Anyway, messages became more and more intense and loving. We ended up meeting up for a coffee one afternoon (he lives about 1.5 hours away from me now so not easy to get together too often) and we talked for hours and hours. Got on so well and at the end, there was the most comforting and warm hug and a kiss. The kiss blew me away, it was the best kiss I swear I have ever had. We both went on our way to head home and within one minute his text "WOW, miss you already" came through. I had at least 10 texts like that on my way home - 15 minute drive - and knew I was in trouble.
The messages went on ALL that night and ALL the next day and he drove down the next day to see me and we spent the day together. Again, hugs and kisses but I told him I didn't know how far I could take this. He told me he would never pressure me to do anything I was uncomfortable with etc. That five minutes with me was worth it, he would take any crumbs I could throw at him etc etc.
The next week I was a mess, realising I could NOT have an affair and could not leave my husband - he doesn't deserve it, and what example would I be setting my kids?
I drove up to see him and we talked quite a bit and I was honest saying I couldn't leave my husband and having an affair would not be real life etc. He understood and agreed and said "what are we going to do?" Again, kisses and hugs but no further, I had made it clear I wouldn't go any further at that point.
The next morning, he rang me and said he couldn't see a way to make this work and we needed to both concentrate on our kids and families and just be friends. I was shocked and heartbroken, that after a couple of weeks of INTENSE texting and he couldn't bear to not have me in his life, he had changed like this. But, I knew he was right and it was the conclusion I was coming to myself as well.
We did continue to text and message very occasionally, not anything like it was before, but we kept in touch I suppose you would say. That was about 6 weeks ago now. Last week, our messages got a little more personal again and we talked about meeting up for dinner, just as friends. For whatever reason, it didn't work out that we could get together when we were planning for. So, that night, he sent me a text that has absolutely SHATTERED ME. He basically said we had 3 choices, we could be great friends but leave out ANY sexual talk, we could be friends with benefits and see if that developed into love at some stage, or I could cut him off. He then said, after much soul searching he believed it was a whole lot of LUST for him at this point, and not love.
I have not had contact with him since that, as I was SO hurt and upset, all his stuff in the beginning did NOT sound like just lust. I am being a big baby no doubt, but I am so hurt and devasted by him saying it was all just lust! WHY did he say that?

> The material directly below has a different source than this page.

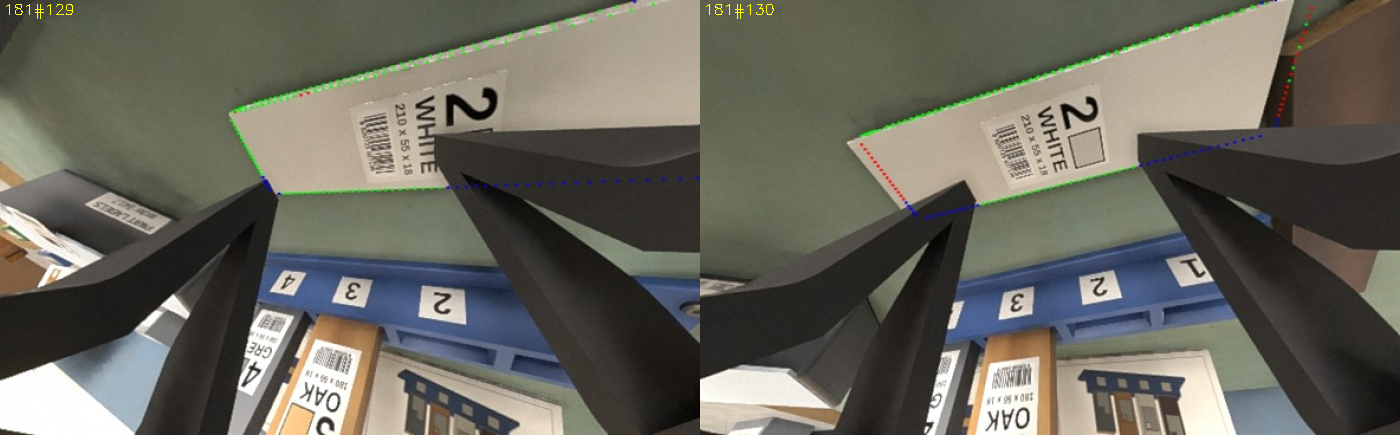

I know I am lucky to have not go involved in an ongoing, long term affair and this is for the best and I am now in NC which is what I should be doing.
But, I can't deny it, I am heartbroken. Can anyone relate to the rejection I am feeling like this?
Also, I know I need to get back into my marriage, and I want to, but right now, I have no tolerance or feeling for my H, it is like I just feel NOTHING in that regard right now.
I feel such a mess and cry non stop about AP saying it was all lust!!! That was NOT the impression I got!
Oh, sorry, one more thing (and I am NOT proud of this!!!) - the first time he said he couldn't see it working and we would just have to be friends, a couple of days later I told him I was thinking of separating for a while to figure out what I really wanted. I did feel like maybe I should do this at the time as I was so confused, but I also said it as a bit of a test to AP to see if that would make him realise if I was available we should be together. He didn't say anything along the lines of if I was separating we could have a relationship. Just thought I would add that, in case some thought he withdrew through hurt because I said I wouldn't leave my H or have an affair.
Apologies for such a long story and all the detail, I just wanted to put it all down as I am desperate to get through this hurt and can't talk to anyone about ALL these details in RL. I have a couple of good friends I have told bits and pieces too, but this is the FULL story and I only feel safe sharing it here.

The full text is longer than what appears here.